Earth Notes: On the SIKP 2000 A1 Portable Induction Hob: Review (2010)
Updated 2024-12-18.Product: SIKP 2000 A1
- Brand: SilverCrest
- Colour: black
- SKU: IAN54336
- MPN: SIKP2000 A1
- GTIN/UPC/EAN: 4019641019643
- OutOfStock
- GBP29.99 valid at/until:
Review summary
- SIKP 2000 A1
Fast to heat, light and small, a little noisy.
A good portable hob that saw us through a kitchen refurb. May also be good for outside use at a barbeque. Friends have expressed an interest in borrowing it for holidays! Does need pans specifically suitable for induction cooking.
- Pros:
- fast
- light
- small
- Cons:
- a little noisy
- Rating: 4/5
- Reviewer: Jean Ryder
- Published:
- Updated:
Why Consider Induction?
I'm interested in alternative cooking methods for energy efficiency, and how acceptable they are to the cook.
For example, it seems that a small efficient upright electric kettle can boil enough water for a cup of tea with a carbon footprint lower than using a hob (gas or electric) or even a microwave oven.
At the very least I'm interested to know how an induction hob compares on that front, but also how usable it is compared to our current gas hob for our day-to-day cooking.
Lidl had an offer in 2010 on for a portable one-place induction hob (SilverCrest SIKP 2000 A1, 2kW for £29.99) and at a third of prices from other retailers I thought it would be worth a go!
I assumed that while it would not work with our glass or aluminium pans, that it would work with our other metal (stainless steel) pans, but no. So after trying nearly every pan in the kitchen, and beginning to wonder if the hob was defective, I bought a £25 26cm frying/sauté pan with lid from Argos for induction hobs that will work happily on our gas hob too, and which was needed anyway. And thankfully it did work immediately when I got it home.
Camping Out in the Lounge
As for the planned experiment: I never got a round tuit, but while our kitchen was getting refurbished in early 2013 Jean did our cooking on this hob, the microwave oven, and a little bit on a portable electric grill. It seemed to work well and safely without letting a lot of heat into the room.
Jean gives this hob a 4/5 rating. Fast to heat up but a little noisy. Good to take on holiday or outside for a BBQ. Light and small.
Our refurbished kitchen has an integrated 4-'ring' SMAKLIG IKEA induction hob. The move from gas to this was roughly carbon-neutral at the time.

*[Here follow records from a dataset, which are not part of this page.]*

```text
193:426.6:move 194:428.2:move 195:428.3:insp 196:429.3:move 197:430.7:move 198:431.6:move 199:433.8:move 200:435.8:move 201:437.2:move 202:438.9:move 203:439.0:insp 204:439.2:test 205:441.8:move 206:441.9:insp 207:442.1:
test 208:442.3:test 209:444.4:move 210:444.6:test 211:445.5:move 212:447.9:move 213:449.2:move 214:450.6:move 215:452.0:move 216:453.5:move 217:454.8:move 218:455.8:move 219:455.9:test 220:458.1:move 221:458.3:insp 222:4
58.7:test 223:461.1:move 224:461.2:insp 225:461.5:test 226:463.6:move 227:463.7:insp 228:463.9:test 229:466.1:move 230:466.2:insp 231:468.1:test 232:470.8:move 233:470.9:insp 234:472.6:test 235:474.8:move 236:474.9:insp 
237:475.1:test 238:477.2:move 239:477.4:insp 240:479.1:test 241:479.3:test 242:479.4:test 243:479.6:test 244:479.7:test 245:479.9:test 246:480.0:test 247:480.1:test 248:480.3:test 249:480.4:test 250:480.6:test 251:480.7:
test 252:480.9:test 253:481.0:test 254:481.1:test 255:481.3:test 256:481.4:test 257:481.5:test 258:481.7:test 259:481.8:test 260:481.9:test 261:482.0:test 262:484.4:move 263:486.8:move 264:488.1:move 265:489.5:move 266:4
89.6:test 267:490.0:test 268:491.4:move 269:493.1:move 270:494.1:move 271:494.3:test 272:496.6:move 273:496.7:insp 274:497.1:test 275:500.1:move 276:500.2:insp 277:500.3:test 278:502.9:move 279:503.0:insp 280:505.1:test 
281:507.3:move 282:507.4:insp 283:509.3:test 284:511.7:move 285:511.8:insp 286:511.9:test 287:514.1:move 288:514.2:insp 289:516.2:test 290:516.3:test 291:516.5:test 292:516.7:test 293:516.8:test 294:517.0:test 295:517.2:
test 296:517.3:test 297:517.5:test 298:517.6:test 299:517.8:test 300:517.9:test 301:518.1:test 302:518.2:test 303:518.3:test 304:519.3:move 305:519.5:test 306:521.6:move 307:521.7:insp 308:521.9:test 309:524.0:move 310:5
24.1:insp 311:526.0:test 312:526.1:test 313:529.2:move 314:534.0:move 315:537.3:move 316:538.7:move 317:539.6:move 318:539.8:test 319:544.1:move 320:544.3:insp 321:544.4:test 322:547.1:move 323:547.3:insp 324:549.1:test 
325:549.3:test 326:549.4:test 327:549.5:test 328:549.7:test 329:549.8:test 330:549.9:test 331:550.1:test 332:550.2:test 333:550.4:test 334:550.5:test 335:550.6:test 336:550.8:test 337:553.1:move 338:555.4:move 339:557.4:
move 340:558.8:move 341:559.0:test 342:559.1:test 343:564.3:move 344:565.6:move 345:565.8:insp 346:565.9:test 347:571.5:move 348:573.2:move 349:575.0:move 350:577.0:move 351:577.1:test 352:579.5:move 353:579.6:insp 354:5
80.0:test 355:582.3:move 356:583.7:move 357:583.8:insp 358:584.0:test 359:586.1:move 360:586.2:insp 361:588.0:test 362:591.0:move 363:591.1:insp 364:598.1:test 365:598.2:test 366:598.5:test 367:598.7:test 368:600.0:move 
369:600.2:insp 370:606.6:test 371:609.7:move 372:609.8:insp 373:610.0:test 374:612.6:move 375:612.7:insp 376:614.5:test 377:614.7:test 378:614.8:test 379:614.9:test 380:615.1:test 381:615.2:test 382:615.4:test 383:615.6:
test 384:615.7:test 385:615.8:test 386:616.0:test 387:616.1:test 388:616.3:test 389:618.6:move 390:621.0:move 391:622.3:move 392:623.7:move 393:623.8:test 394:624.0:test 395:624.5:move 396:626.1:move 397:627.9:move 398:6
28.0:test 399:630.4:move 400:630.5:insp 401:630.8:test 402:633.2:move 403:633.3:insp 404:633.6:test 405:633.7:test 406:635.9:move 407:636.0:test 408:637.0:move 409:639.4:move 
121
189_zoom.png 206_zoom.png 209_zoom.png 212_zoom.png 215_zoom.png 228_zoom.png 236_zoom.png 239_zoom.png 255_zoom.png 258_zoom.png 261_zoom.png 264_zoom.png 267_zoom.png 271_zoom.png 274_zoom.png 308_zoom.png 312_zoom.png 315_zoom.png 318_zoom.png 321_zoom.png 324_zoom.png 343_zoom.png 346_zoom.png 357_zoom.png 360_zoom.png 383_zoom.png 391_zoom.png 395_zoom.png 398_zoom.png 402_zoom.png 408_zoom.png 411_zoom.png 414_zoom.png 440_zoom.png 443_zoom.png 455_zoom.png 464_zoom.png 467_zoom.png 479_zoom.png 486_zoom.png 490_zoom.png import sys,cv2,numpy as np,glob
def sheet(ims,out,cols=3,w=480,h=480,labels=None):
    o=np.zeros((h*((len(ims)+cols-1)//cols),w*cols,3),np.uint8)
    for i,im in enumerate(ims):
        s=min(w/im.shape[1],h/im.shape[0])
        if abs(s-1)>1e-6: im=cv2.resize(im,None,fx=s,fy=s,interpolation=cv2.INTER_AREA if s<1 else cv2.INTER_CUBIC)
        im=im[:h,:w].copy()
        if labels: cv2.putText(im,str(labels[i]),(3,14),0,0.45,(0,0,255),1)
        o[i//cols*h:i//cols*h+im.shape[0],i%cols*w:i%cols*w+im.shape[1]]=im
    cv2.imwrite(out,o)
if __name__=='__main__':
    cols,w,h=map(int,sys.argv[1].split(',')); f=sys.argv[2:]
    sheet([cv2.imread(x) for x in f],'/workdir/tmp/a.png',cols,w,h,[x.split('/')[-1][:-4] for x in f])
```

As the grid gets greener, the advantage grows.
(According to Mark W Tebbutt 2017-06-03: "Induction hob has lower carbon emissions than a gas hob when power grid ≥400gCO2 per kWh" and the rolling GB grid average is currently ~300gCO2/kWh.)
On first use Jean reported that the integrated hob seemed slower to start than the portable one.
Health Factors
2017-06-03: according to Mark W Tebbutt on Twitter: gas hobs were estimated to add 25–33% to the week-averaged indoor NO2 concentrations during summer & 35–39% in winter.
So switching to induction should have a useful beneficial effect on health.
Rematch: SilverCrest vs IKEA
2017-05-20: having spent years using the IKEA SMAKLIG, I thought that it would be interesting to test them side by side again.
The first things that Jean noted were that the SilverCrest seems to need unlocking (electronically) before use (for safety?), and that its fan is relatively noisy.
It's also possibly a little more fierce at the bottom end of the power range than the SMAKLIG. Though that may simply be a different spread that we could adjust to.
Jean is not convinced that the SilverCrest could be used every day as it does not feel totally robust.
The nominal power rating is ~2kW, so comparable with the SMAKLIG (2x2300W induction zone with booster; 3200W; 1x1400W induction zone with booster; 1800W; 1x1800W induction zone with booster; 2500W).
The price of the SilverCrest is much less than a single pad of the SMAKLIG.
But other than those details the SIKP 2000 still compares well with the SMAKLIG integrated hob even after years of practice with the latter!
2022-03-15: Given Away
This has been sitting around unused for maybe six years now. It still works. So we are giving it away via Freegle/FreeCycle so that someone else can have the benefit of induction! Maybe a small reduction in fossil fuel demand too.
There were lots (~20) of requests for the hob, including one from someone wanting to be able to cook smelly meals in a different room!